Russia's United Aircraft Corporation (UAC) said on Monday it does not plan to enter a lucrative contract to replace the U.S. Air Force's fleet of aerial tankers.

John Kirkland, a U.S. lawyer, told various news media last week that UAC would announce a joint venture on Monday with a small U.S. defense contractor to enter the bidding for the $35-bln KC-X aerial tanker deal against Europe's EADS and Boeing Co.

"The company officially announces that the media reports referring to John Kirkland's statement about the UAC participation in the tender to deliver aerial tankers to the U.S. Air Force are false," the UAC said in a statement.

"The UAC does not plan either to take part in this tender or set up a joint venture [to build aerial tankers]," the statement quoted UAC President Alexey Fedorov as saying.

The KC-X tanker tender has a long and complex history.

The U.S. Air Force has been trying for nearly a decade to replace its fleet of obsolete Boeing-built KC-135 Stratotanker aerial tankers.

EADS won a deal in 2008 to build an initial 179 KC-X tankers, but it was cancelled after Boeing successfully appealed the decision to congressional auditors.

Boeing's main competitors, Northrop Grumman and EADS announced on March 8 that they would not compete for the tanker plane contract, saying the bidding rules were skewed in favor of Boeing.

However, EADS said last week it could still consider entering the bid after the U.S. Department of Defense had indicated that it would welcome the EADS participation in the competition as prime contractor and could extend a deadline for EADS bidding proposal for 90 days.

Kirkland said in his announcement last Friday that the Russian participation in the KC-X tender was discussed during Hillary Clinton's meetings with Russian President Dmitry Medvedev and Prime Minister Vladimir Putin last week in Moscow.

He also said the KC-X could be based on a wide-body version of UAC's Il-96 aircraft.

But Putin's spokesman Dmitry Peskov told the Kommersant newspaper on Monday that the issue had never been raised during the meeting. Medvedev's spokeswoman Natalia Timakova also denied the rumor.

The UAC source suggested that the announcement made by Kirkland could be an attempt to heat up the competition and use the Russian company as a back-up participant in the tender in case Boeing remains the sole bidder.

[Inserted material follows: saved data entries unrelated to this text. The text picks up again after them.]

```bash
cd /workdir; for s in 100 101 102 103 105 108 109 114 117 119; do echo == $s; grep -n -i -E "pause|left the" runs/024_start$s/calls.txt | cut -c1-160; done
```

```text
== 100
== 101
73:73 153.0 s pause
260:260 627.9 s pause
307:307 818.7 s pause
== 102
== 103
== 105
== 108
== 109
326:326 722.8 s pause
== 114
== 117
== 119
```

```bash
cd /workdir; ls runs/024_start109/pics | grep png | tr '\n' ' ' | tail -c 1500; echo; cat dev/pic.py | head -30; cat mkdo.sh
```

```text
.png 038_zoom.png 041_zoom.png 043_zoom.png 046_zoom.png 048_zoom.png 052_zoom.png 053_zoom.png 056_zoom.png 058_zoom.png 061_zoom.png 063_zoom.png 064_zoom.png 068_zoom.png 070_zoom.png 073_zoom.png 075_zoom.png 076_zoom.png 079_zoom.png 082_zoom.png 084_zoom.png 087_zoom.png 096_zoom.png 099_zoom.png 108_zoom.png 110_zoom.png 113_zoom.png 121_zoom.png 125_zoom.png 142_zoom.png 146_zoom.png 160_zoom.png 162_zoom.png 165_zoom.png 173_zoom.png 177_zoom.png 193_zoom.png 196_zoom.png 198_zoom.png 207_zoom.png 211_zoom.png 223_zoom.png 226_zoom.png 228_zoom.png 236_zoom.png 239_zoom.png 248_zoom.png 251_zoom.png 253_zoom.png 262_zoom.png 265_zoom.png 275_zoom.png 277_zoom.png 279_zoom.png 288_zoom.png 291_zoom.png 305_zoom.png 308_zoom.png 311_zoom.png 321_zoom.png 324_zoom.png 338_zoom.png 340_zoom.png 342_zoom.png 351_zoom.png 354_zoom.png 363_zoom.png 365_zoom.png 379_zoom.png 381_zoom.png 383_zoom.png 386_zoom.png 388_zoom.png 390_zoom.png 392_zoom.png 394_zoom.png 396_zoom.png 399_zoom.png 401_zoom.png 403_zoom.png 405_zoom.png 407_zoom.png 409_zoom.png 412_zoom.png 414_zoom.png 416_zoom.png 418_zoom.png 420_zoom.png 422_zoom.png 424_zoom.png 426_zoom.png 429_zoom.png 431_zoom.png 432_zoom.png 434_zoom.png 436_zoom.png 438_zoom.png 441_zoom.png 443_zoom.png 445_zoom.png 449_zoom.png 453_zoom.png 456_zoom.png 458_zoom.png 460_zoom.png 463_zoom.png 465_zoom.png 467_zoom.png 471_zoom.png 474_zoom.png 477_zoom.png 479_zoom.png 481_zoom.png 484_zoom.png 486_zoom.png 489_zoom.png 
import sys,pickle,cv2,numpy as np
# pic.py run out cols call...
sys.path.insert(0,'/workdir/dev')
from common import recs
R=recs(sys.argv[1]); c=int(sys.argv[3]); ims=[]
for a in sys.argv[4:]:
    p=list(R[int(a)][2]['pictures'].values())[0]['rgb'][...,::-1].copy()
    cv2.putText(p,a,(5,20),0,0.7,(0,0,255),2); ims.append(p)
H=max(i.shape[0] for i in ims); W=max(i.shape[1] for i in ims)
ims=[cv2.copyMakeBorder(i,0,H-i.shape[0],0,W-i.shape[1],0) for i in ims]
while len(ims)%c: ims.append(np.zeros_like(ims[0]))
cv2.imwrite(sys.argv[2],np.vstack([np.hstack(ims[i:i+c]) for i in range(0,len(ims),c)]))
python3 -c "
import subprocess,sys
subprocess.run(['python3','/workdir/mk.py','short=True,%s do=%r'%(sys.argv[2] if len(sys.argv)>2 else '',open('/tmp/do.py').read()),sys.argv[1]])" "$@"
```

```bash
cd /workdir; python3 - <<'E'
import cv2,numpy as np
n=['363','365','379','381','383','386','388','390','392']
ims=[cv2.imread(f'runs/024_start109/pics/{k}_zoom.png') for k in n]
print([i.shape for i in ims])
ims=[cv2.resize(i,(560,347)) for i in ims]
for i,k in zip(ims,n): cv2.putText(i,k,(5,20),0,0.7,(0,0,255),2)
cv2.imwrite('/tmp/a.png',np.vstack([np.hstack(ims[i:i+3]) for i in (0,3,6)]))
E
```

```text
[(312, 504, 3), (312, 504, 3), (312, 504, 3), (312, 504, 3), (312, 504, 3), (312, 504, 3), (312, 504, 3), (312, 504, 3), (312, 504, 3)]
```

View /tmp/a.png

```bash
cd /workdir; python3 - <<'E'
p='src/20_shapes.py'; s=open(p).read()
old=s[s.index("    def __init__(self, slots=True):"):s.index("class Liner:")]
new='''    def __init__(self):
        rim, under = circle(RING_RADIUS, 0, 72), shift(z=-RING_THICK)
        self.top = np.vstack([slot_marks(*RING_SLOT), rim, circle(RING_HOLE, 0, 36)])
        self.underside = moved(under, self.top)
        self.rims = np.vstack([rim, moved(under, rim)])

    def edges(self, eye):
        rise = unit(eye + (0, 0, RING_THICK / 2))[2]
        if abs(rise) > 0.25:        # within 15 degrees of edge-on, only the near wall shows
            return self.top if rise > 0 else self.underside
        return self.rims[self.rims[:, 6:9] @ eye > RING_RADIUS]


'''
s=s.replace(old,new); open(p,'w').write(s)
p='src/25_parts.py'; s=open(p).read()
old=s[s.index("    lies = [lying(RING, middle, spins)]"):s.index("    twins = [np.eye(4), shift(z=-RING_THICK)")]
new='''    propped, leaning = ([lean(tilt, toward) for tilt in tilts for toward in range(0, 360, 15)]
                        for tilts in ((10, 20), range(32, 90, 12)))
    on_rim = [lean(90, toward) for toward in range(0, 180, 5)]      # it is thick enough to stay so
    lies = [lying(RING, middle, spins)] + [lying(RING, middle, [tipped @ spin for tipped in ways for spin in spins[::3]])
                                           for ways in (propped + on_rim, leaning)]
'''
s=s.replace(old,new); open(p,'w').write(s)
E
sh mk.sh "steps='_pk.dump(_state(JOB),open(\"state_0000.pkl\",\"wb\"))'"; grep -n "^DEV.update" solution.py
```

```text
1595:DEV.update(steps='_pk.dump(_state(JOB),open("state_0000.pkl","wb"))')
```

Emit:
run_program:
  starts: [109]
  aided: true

Russian aircraft industry and military experts agree that even if Russia took part in the tender it would be unlikely to win because the Il-96 is inferior to comparable Boeing and EADS aircraft and Russia's aircraft industry does not have the capacity to produce 179 planes of this class "in the foreseeable future."

The Kommersant business daily cited a Russian aircraft industry analyst, Oleg Panteleyev, as saying that "the Americans have never bought and would never buy Russian-made military equipment."

Panteleyev said that even the titanium that Boeing buys in Russia is used to build civilian aircraft.

Both Russian and Western analysts agree, in general, that the deal is unrealistic, primarily for political reasons.